« Cochrane vs Cthulhu », de Gilberto Villaroel

Énième épisode de la série « je n’aime pas Cthulhu mais… », me voici à chroniquer un roman qui parle encore de la plus grosse salade de poulpe du monde. Dans le cas présent, il s’agit du savoureux Cochrane vs Cthulhu, de l’auteur chilien Gilberto Villaroel.

La particularité de ce roman, plus pulp que poulpe, c’est qu’il se déroule à Fort Boyard. Enfin, pas celui de l’émission télé, ni même le bâtiment historique, terminé en 1857, mais d’une version imaginée par l’auteur, construite en grand secret par l’autre Napoléon en 1815.

Gilberto Villaroel met ici en scène un personnage mal connu sous ces latitudes, mais qui est un réel héros dans son Chili natal: Lord Thomas Cochrane, dixième comte de Dundonald. Je ne m’étendrai pas sur sa biographie, qui est assez hallucinante, sinon pour dire que le personnage historique a inspiré Horatio Hornblower et Jack Aubrey, du film Master and Commander (et aussi Honor Harrington, par rebond).

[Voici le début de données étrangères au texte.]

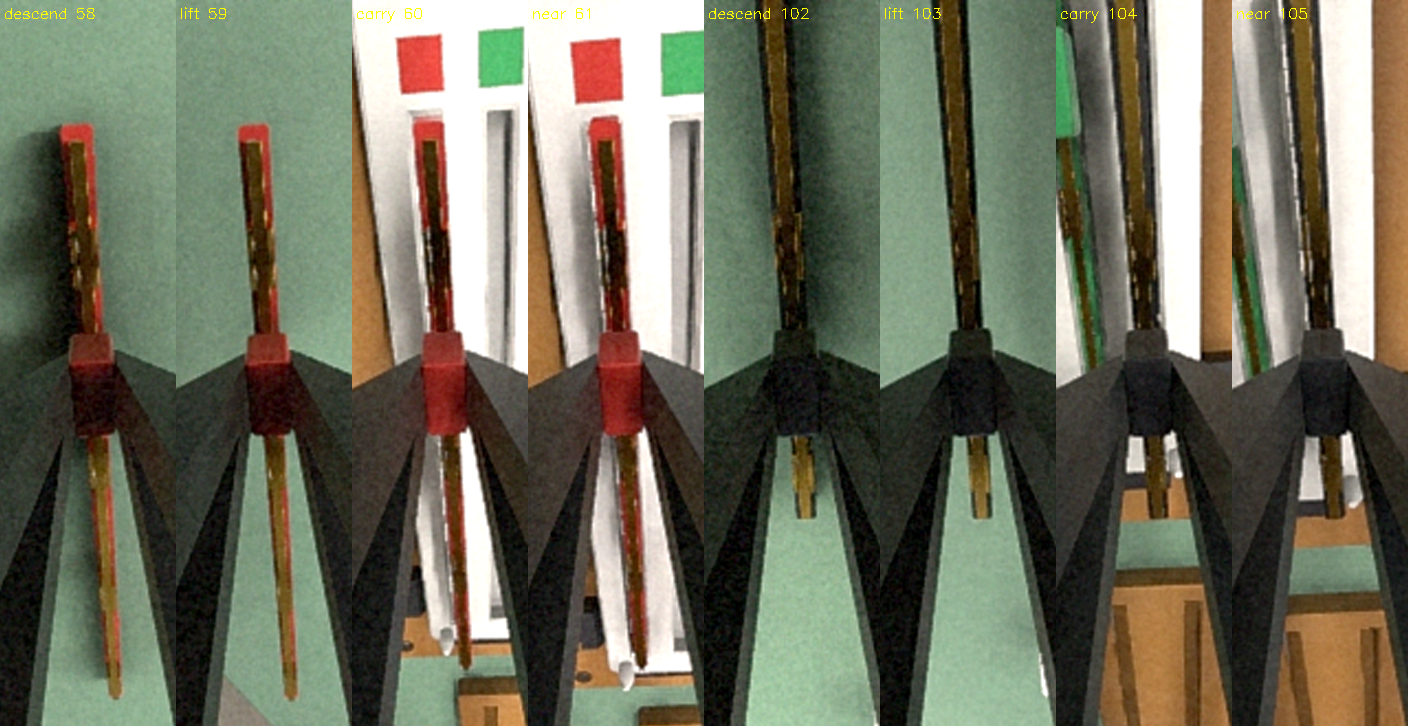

Dans Cochrane vs Cthulhu, il revient sur les lieux d’un de ses exploits passés, la bataille de l’île d’Aix, où il manque de réduire en cendres toute la flotte française, à lui tout seul ou presque. Fort Boyard n’est pas très loin, mais en sus de son utilisation militaire, il a également un autre rôle, qui va vite apparaître évident.

Au cours de ce roman, Lord Cochrane va se retrouver, plus ou moins contre son gré, impliqué dans une affaire qui implique les frères Champollion, des légionnaires romains, des créatures venus du fond de l’océan et le gros machin titulaire (le deuxième). Forcé de faire alliance avec ses ennemis, il va affronter la plus grande menace de l’humanité, à coups de vapeur et de poudre noire.

Je n’ai jamais caché le désamour profond que j’ai pour Lovecraft et ses histoires de Dieux Indicibles. Mais en fait, j’aime bien ce genre de pastiches, avec des héros indomptables qui renvoient les créatures d’outre-espace dans leurs dimensions d’origine à coupe de bombes improvisées ou de mitrailleuse d’aviation. Mon côté rôliste, sans doute.

Du coup, j’ai bien aimé cette lecture de Cochrane vs Cthulhu. Il y a un côté suranné assumé dans ces aventures napoléoniennes (qui se déroulent pendant ce qu’on appela plus tard les Cent Jours), mais il y aussi ce côté pulp qui, je trouve, manque au matériau d’origine. Le côté, « OK, c’est un dieu, mais on va quand même lui talquer la gueule, namého ».

Les notes historiques (et autres) de l’auteur en fin de roman sont également une bonne idée. Elles remettent le personnage titulaire (le premier, s’entend) dans leur contexte et donnent, au passage, un aperçu sur l’histoire du Chili.

Après, ce Cochrane vs Cthulhu – découvert via une chronique de Gromovar – n’est pas sans défaut. Comme le fait remarquer ce dernier, il y a beaucoup de répétitions, qui me font penser que le texte a peut-être été publié initialement comme un feuilleton.

Il y a aussi pas mal de coquilles, plus que je trouverais acceptable dans un roman lambda. On n’est pas au niveau de Rivière blanche ou des Saisons de l’Étrange, mais il y en a quand même beaucoup.

Mais l’un dans l’autre, Cochrane vs Cthulhu est une lecture plutôt agréable. On est dans le domaine de l’aventure pulp, avec des héros très masculins et à la mâchoire très carrée, mais ça passe plutôt bien.